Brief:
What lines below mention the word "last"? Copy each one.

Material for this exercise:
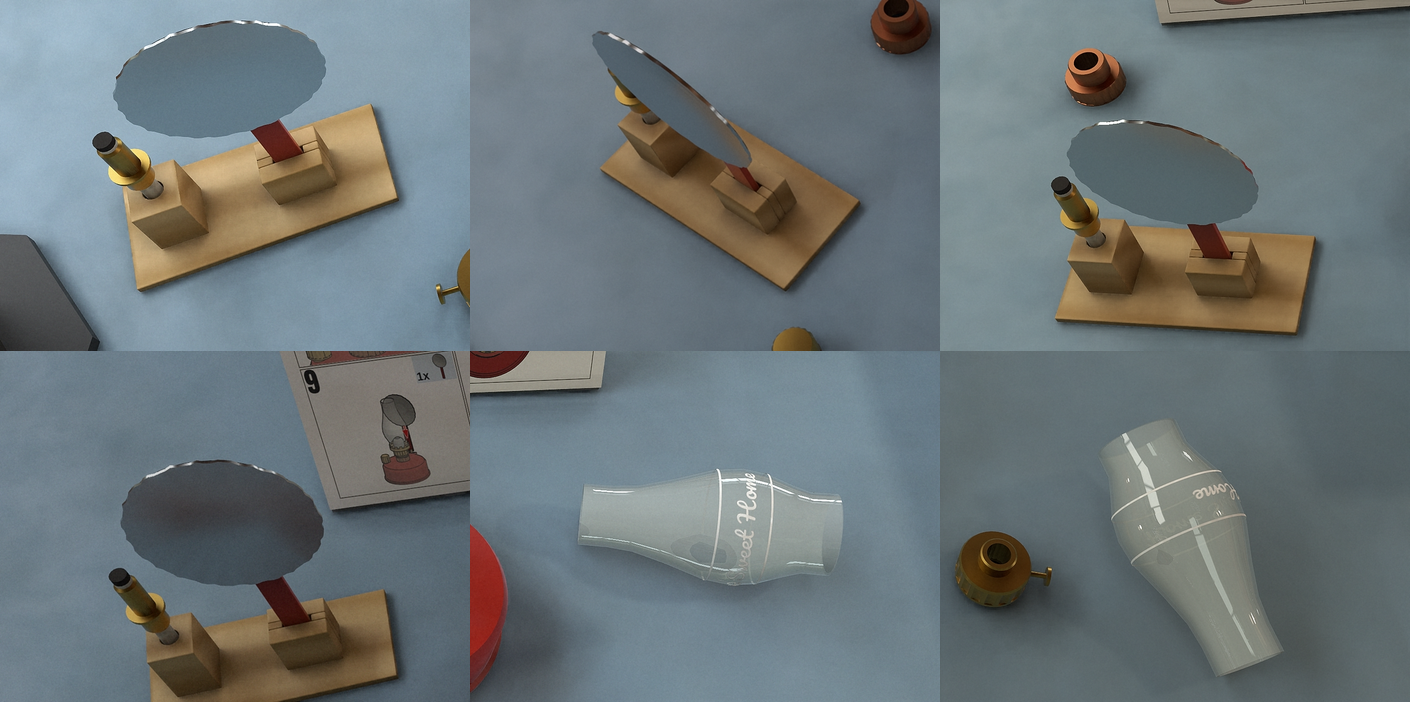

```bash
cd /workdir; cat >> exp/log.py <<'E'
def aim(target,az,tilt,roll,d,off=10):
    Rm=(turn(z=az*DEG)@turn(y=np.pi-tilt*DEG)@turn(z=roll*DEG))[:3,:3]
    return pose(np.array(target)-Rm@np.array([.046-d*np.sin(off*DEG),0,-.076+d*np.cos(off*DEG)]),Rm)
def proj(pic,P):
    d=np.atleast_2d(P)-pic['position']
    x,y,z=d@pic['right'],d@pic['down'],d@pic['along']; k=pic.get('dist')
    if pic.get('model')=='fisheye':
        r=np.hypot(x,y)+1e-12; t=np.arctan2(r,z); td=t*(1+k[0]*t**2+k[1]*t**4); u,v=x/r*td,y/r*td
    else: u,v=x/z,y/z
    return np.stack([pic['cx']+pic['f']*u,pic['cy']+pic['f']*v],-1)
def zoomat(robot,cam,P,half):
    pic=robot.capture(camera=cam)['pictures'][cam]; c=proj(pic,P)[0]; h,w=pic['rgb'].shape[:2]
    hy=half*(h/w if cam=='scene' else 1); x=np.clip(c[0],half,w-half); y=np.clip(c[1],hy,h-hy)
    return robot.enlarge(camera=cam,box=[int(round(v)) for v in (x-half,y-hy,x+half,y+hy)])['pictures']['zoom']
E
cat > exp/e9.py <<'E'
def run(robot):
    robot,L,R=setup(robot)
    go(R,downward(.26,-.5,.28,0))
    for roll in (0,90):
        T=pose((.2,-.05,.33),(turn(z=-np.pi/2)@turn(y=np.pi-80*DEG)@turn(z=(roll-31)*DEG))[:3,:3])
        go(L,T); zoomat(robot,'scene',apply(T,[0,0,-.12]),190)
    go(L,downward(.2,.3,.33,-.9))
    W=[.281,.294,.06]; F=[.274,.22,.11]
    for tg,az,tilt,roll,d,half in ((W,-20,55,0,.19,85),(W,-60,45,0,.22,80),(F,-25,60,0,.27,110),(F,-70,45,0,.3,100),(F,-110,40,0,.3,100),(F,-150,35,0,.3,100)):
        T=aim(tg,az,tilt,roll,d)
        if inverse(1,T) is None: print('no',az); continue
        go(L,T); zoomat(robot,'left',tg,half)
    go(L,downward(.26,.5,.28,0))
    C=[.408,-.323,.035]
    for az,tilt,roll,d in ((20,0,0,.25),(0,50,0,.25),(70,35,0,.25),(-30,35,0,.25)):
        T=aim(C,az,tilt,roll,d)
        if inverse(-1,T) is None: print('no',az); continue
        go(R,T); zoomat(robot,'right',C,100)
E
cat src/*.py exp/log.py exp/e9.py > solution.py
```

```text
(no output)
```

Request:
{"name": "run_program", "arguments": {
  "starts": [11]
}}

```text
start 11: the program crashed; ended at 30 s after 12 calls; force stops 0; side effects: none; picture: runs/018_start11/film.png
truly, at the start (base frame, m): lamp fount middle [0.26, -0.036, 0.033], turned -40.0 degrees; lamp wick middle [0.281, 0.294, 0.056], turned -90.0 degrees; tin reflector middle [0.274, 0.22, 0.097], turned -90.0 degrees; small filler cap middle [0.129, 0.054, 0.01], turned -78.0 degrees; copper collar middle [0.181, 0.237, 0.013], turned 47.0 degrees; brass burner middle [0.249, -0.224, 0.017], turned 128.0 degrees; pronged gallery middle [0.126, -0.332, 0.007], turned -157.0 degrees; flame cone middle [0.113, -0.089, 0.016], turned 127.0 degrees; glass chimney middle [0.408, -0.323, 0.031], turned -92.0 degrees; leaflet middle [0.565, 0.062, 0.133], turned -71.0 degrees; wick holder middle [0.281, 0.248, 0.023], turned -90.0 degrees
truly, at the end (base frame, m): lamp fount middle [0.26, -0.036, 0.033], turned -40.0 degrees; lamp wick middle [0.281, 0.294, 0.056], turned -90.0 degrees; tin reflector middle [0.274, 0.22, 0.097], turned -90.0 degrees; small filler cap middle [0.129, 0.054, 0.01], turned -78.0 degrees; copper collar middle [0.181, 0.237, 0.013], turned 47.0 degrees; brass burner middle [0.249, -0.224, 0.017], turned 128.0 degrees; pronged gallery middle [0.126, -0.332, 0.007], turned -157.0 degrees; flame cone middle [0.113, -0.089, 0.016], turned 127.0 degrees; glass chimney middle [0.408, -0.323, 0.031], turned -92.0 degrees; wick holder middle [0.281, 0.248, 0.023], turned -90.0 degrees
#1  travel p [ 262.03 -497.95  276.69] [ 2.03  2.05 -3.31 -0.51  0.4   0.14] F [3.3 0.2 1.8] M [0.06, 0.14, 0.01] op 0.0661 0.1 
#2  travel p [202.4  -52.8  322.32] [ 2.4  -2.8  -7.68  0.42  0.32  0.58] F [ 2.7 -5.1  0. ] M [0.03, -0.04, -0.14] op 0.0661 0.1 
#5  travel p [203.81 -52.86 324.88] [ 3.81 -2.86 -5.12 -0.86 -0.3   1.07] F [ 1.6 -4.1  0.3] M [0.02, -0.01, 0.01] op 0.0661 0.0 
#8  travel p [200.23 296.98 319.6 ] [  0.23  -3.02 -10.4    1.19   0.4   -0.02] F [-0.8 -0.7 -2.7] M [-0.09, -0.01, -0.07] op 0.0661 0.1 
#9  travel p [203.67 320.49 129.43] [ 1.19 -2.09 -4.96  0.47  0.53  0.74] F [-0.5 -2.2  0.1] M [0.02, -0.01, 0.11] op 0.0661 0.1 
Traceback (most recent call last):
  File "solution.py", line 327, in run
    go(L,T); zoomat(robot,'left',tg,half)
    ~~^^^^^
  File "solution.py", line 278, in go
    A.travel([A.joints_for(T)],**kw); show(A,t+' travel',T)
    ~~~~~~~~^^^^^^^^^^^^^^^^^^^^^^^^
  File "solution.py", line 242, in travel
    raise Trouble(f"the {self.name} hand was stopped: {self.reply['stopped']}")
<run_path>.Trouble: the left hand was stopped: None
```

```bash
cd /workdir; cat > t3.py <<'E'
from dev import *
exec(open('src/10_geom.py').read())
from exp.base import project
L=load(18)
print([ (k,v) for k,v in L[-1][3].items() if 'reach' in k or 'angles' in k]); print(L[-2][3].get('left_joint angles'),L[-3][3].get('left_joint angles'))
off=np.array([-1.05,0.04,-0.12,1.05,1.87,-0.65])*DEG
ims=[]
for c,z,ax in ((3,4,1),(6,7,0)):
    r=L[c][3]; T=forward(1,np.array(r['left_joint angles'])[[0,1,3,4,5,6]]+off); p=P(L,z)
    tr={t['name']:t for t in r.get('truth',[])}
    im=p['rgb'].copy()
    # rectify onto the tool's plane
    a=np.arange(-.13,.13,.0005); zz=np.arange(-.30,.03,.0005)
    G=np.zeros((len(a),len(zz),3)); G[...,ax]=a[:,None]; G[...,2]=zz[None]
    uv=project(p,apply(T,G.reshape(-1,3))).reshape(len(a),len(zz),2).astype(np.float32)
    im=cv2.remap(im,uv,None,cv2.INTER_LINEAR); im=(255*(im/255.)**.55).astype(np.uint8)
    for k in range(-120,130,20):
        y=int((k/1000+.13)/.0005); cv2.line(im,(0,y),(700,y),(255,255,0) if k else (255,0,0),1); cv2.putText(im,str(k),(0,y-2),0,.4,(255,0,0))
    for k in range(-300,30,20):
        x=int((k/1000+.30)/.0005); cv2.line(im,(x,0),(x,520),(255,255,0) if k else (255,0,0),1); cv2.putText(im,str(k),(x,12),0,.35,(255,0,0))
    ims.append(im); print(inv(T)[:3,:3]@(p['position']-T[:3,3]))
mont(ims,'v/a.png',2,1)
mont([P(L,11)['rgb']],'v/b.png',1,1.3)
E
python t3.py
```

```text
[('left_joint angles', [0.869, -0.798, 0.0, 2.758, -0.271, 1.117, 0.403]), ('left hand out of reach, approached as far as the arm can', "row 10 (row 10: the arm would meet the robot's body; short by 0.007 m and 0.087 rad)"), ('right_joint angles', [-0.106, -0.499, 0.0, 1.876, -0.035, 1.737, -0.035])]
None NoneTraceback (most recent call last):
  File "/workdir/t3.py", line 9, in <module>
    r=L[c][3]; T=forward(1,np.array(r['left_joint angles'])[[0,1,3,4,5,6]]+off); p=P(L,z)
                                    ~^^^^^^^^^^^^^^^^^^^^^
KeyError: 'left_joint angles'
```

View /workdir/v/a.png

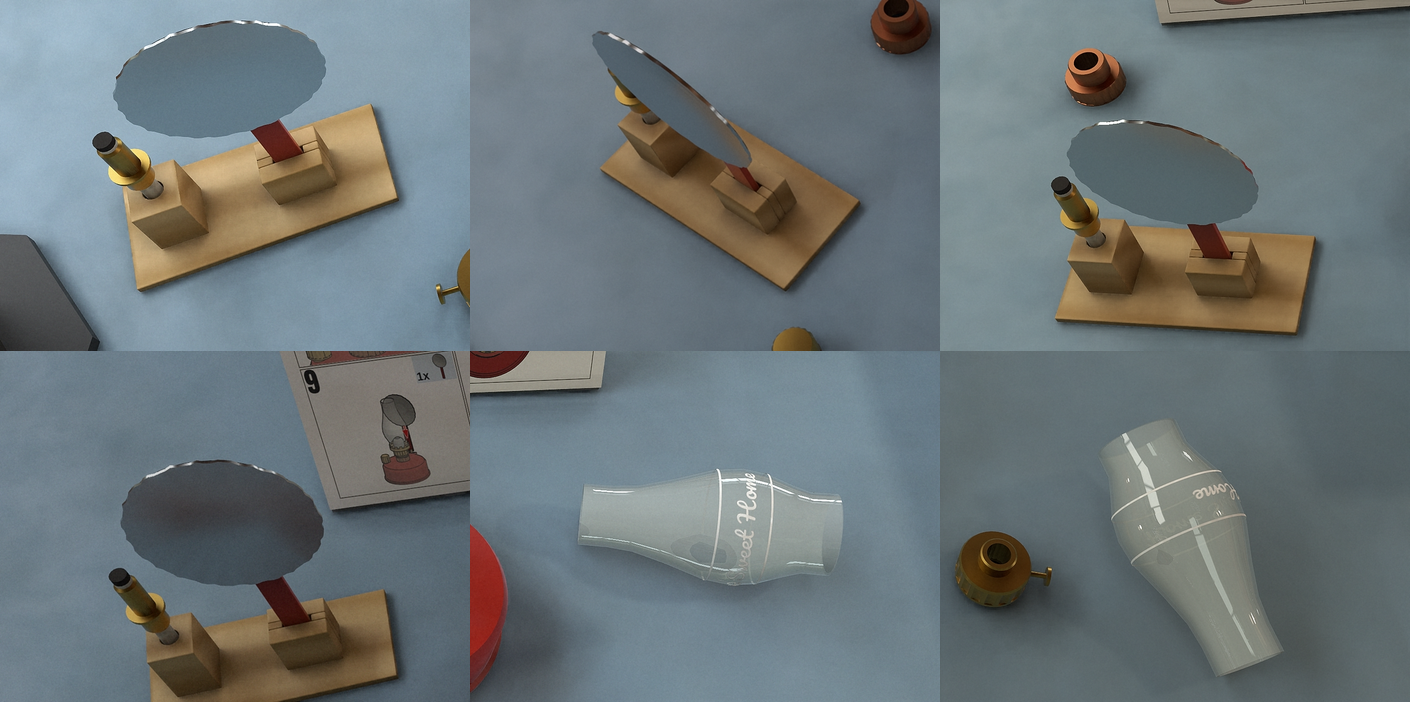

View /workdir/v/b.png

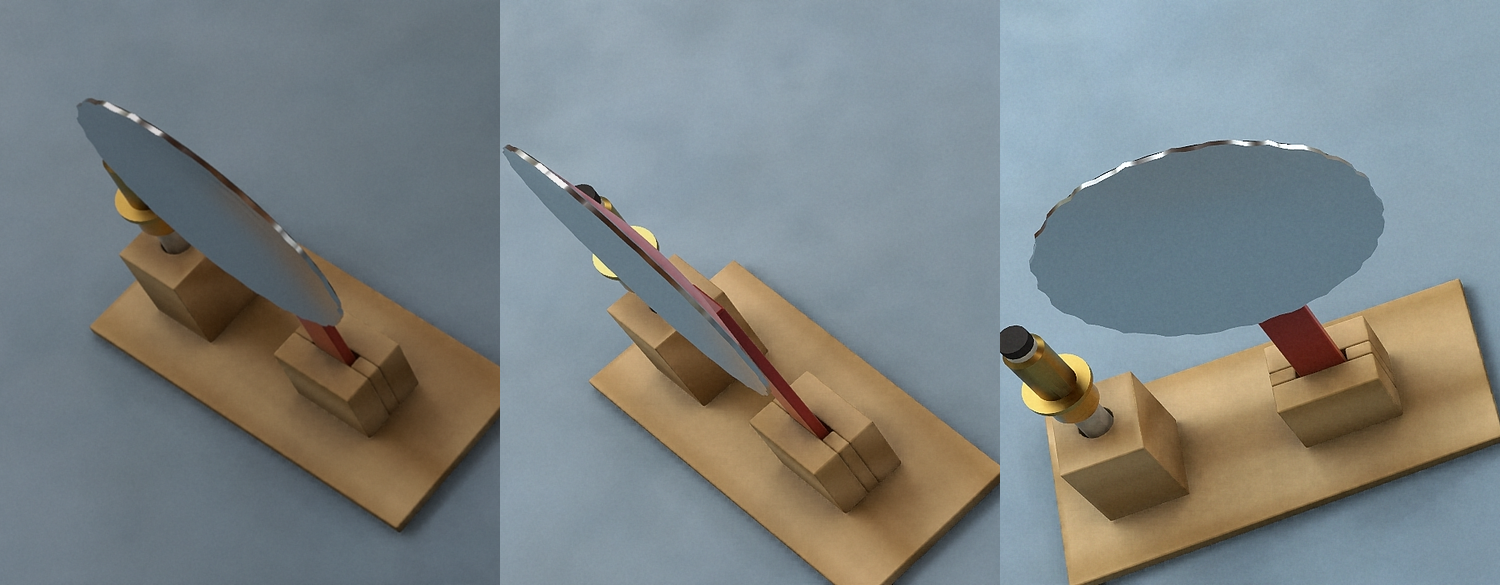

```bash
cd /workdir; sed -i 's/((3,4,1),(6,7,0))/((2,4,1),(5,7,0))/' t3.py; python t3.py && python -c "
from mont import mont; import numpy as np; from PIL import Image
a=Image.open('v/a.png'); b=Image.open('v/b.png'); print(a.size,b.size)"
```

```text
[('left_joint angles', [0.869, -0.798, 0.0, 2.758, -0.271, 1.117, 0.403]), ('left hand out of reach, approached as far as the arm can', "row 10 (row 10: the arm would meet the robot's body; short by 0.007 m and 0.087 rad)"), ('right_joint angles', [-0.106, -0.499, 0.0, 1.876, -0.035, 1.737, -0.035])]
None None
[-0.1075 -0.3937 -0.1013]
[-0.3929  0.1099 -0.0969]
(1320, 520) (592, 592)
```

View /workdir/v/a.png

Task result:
Traceback (most recent call last):
None NoneTraceback (most recent call last):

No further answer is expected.